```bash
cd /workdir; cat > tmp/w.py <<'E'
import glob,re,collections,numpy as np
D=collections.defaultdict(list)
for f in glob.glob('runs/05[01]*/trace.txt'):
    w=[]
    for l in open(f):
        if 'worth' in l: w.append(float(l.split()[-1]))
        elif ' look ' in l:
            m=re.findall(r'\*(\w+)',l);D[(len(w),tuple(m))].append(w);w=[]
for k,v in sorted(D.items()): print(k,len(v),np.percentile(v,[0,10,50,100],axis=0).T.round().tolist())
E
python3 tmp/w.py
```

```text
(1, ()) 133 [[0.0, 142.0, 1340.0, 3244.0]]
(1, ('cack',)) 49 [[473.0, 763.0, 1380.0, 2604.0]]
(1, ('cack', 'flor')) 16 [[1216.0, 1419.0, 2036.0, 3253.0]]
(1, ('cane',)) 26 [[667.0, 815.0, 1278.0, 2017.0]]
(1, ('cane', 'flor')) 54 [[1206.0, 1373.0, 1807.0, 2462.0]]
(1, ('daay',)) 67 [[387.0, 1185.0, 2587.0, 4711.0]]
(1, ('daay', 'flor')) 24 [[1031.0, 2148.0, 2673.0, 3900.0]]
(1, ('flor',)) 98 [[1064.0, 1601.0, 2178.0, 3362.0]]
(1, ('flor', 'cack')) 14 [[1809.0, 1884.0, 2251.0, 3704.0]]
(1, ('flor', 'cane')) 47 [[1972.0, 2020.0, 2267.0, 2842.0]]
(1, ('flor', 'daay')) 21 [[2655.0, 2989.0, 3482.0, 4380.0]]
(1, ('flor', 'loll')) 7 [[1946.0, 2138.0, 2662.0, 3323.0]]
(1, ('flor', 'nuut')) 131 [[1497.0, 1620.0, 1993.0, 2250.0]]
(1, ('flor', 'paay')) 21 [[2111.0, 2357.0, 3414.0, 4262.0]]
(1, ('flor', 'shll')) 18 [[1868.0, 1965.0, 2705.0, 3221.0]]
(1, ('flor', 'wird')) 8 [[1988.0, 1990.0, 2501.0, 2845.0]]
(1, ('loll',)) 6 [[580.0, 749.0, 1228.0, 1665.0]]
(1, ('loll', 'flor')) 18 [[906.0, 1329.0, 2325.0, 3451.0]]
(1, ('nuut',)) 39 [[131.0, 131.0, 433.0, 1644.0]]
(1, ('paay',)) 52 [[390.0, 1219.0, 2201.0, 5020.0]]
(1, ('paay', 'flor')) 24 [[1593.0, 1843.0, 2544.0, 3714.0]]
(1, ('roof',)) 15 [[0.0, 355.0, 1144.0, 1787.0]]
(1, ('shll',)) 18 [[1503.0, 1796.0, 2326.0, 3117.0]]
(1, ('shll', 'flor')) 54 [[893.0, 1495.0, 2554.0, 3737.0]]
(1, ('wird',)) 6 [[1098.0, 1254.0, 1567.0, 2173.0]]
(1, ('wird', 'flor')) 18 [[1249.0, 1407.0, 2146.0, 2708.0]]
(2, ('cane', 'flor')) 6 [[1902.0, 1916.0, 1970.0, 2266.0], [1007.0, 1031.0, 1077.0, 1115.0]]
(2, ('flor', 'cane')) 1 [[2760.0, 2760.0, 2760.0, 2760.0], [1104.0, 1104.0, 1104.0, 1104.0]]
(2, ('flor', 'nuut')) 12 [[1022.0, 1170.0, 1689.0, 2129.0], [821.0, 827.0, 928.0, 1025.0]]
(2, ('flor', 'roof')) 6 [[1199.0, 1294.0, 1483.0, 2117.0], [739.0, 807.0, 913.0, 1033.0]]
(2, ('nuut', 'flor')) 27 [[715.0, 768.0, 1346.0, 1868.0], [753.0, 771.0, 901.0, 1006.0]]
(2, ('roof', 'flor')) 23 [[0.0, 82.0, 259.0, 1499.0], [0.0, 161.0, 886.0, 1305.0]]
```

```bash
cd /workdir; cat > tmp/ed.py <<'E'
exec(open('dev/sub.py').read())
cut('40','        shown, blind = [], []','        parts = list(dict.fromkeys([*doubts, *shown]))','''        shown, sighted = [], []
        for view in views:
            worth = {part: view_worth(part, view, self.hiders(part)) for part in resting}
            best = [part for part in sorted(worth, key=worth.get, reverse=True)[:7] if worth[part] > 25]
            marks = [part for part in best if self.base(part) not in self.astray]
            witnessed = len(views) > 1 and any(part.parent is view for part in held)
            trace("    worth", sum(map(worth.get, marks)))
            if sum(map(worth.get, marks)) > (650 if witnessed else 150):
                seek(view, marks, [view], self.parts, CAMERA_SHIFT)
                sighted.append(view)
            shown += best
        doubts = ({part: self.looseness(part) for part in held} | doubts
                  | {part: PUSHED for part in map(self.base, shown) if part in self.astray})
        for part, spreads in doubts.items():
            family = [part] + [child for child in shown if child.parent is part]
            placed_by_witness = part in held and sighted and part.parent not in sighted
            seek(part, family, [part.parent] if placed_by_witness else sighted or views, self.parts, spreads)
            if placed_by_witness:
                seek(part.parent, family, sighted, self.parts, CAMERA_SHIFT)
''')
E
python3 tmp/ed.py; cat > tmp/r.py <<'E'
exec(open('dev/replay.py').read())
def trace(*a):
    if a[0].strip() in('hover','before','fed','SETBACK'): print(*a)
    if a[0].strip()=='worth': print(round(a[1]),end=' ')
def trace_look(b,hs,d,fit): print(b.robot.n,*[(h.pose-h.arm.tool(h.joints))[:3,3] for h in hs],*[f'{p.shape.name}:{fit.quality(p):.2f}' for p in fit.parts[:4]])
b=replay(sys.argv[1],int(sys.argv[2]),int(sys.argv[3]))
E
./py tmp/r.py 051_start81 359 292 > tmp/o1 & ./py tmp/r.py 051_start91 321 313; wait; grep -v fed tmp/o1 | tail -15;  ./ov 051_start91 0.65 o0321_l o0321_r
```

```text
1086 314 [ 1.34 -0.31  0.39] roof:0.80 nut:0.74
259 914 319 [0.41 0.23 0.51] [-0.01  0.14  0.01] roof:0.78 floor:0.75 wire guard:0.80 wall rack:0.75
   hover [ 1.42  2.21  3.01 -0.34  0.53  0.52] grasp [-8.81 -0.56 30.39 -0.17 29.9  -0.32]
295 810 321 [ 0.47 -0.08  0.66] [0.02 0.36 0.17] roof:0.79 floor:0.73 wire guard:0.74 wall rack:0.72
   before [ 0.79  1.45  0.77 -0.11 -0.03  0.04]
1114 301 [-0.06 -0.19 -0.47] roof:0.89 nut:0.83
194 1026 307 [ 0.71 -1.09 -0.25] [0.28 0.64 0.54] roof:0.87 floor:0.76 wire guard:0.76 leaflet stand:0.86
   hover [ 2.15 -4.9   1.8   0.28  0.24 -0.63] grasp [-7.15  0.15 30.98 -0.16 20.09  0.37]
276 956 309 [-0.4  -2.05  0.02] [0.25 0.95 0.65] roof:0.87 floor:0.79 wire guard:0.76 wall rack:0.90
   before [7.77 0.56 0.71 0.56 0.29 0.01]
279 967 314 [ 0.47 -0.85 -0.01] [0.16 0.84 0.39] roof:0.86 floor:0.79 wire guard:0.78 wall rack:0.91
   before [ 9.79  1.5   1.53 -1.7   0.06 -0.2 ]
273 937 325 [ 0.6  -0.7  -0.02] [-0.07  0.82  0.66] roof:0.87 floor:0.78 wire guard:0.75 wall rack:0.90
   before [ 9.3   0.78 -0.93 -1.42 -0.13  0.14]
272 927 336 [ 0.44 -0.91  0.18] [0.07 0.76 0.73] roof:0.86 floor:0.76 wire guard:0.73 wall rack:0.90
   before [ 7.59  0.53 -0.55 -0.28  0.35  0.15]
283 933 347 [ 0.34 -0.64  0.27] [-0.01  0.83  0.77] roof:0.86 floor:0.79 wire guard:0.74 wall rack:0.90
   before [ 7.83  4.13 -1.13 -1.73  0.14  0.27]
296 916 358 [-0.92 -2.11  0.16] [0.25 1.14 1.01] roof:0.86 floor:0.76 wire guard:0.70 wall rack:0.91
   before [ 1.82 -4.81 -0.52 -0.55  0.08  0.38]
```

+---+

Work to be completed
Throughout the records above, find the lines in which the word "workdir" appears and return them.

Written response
cd /workdir; cat > tmp/w.py <<'E'
cd /workdir; cat > tmp/ed.py <<'E'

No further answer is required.